ものすごく背が高くてガタイが良い短髪の男の人。まるで野球部か柔道部。とにかく、ここには随分と不似合いな雰囲気だ。ネクタイのカラーが私と一緒だから同学年だ。彼はハッと私を見た。さっきの高松先輩の目を見た後だからか、すごく優しい目つきだ。
「日向さん?」
「そ、そうです」
「僕は松江誠。同学年が増えて嬉しいよ。よろしく」
「それよりも、誠。この状況どうにかして」
楓ちゃんがちらっと先輩二人を見る。
「えぇ、また僕?分かったけど……」
松江君はカバンから三角巾を出して頭に巻いた。おぉ、なんか植木屋さんみたいだ。
「誠、どう見ても体育会系でしょ?」
楓ちゃんが言う。
「でもほら見てて」
松江君は最初、
「先輩!」
と声をかけたものの二人の耳には全く入らず。すると戸棚をあけてフライパンとお玉を出してきた。そして……
カンカンカンカンッ
え、叩いてる……。
「っるせぇな!」
高松先輩が怒鳴る。
「先輩達いい加減にしてくださいよ。なんですか、原因は」
「あそこのお譲ちゃん」
渋谷先輩に言われて思わずビクッとしてしまった。
「とにかく、今日は歓迎会ですから、一回落ち着いてください」
「チッ、分かったよ、このオカンが」
高松先輩が松江君を睨みつける。
「分かったでしょ?誠は今流行りのオカン系男子ってわけ」
楓ちゃんがニヤつきながら言う。あの見た目で、オカン……。
「さ、とにかく準備をしましょう」
そう言って松江君はてきぱきと準備をはじめた。同い年とは思えないくらいしっかりしてる。ちょっといかついけどね。
私は新人席なるものに座らされた。
「優真はあとで来るって聞いた。これで全員?」
渋谷先輩がそう聞いた瞬間
「すんません!遅くなりました!」
そう言って教室に飛び込んできた男の子。お世辞にも優等生な感じではない見た目。茶髪でパーマで、多分ワックスか何かでセットしてる。しかもものすごく大胆に制服を着崩してる。
「あ、君この間見学に来てくれた子!」
楓ちゃんが嬉しそうに言う。
「ホンマ、すんません!先生につかまってしもて……。」
関西弁かな?ネクタイの色が一つ下の学年だ。しっかり謝ってくるところを見ると根は悪い人じゃなさそう。
「ギリギリセーフだから大丈夫。座って」
渋谷先輩に言われて男の子は私の横に座った。
「え、こんな別嬪さんいるなんて初耳!オレこの部活には男しかおらんって聞いてたんですけど・・・あ、楓先輩は女やけど、それとこれはちゃうっていうか。

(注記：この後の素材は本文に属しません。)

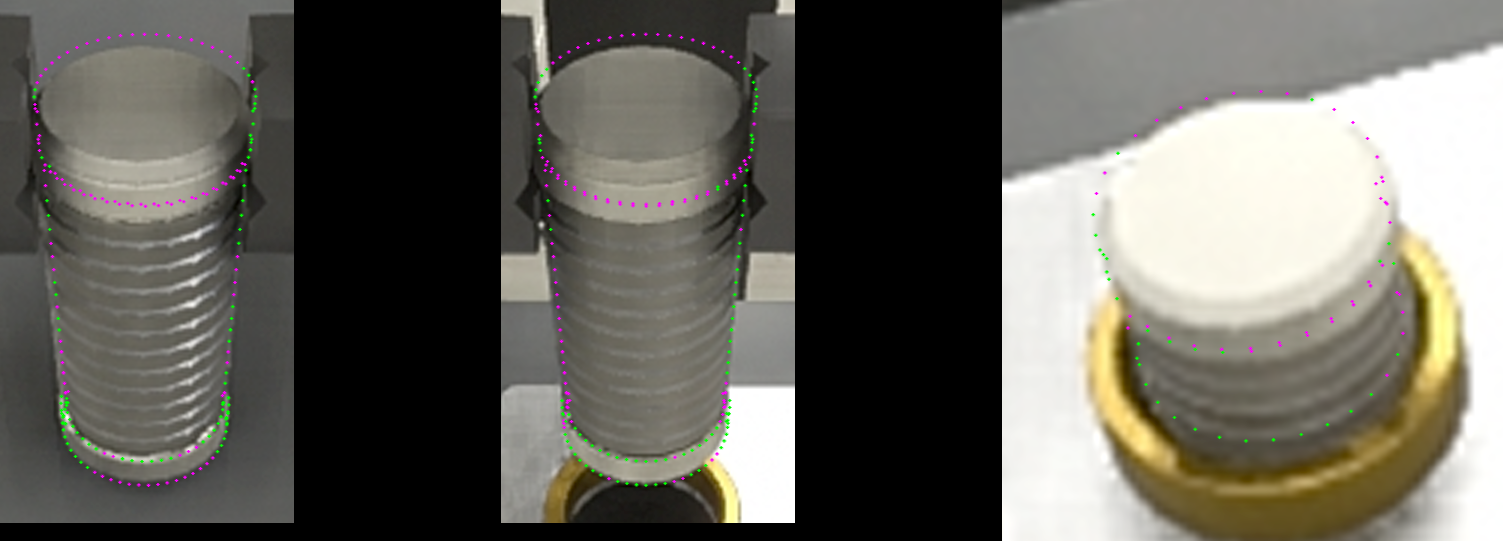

え、先輩、ネクタイの色からして2年ですやんね?でも新人なんですか?それにしても先輩めっちゃ可愛いですやん!普段からモテはるんちゃいます?なんか女の子って感じのオーラがバンバン来てますね。なんか拍子抜けしてもーて、言葉も出てきませんわ!」
あの……返事する間がないくらい言葉が出てますけど!?
「とりあえず自己紹介するから落ち着いて」
渋谷先輩に言われてハッとする茶髪君。
「あ!すんません!オレ、ホンマおしゃべりで。オカンにもよく怒られるんですけど。大阪のオバちゃんも顔負けやで!言われてますねん……あ!」
高松先輩に睨まれてしゅんとする茶髪君。
「ホンマ、すんません。」
「いいよ、うちの部活は個性的な人ばっかりだからね、大丈夫」
笑いながら言う渋谷先輩。
「さ、自己紹介と行こうか。俺は3年の渋谷。一応副部長。得意料理は肉を使った料理全般。よろしくね」
「高松翔樹。3年。パスタが得意。以上」
「2年の松江誠です。和食をよく作ります。よろしくお願いします」
「私は明石楓。2年。ホワイトソースを使った料理が得意かな。弓道部と兼部してるのであまり来れないけど、よろしく。」
「じゃあ新人のお二人もどうぞ」
渋谷さんの言葉で茶髪君がちらっと私を見た。
私がお先にどうぞと軽く合図すると元気よく立ち上がった。
「はじめまして!ピカピカの1年生、和泉千尋です!関西にいたんですけど、ここのクッキング部に憧れてこの高校に来ました!得意料理はもちろん粉もんとあとは魚には詳しいです。よろしくお願いします!」
「チッ、またうるさそうな奴が来やがって」
「高松、お前がうるさいから黙って。じゃあ次あかねちゃんどうぞ」
渋谷先輩に言われて私も立った。
「日向あかねです。2年生ですが転校生です。得意料理はこれと言って……でもどんな料理も作るのは大好きです。よろしくお願いします」
ふーっ、言えた……。やっぱり人前でしゃべるのは緊張する!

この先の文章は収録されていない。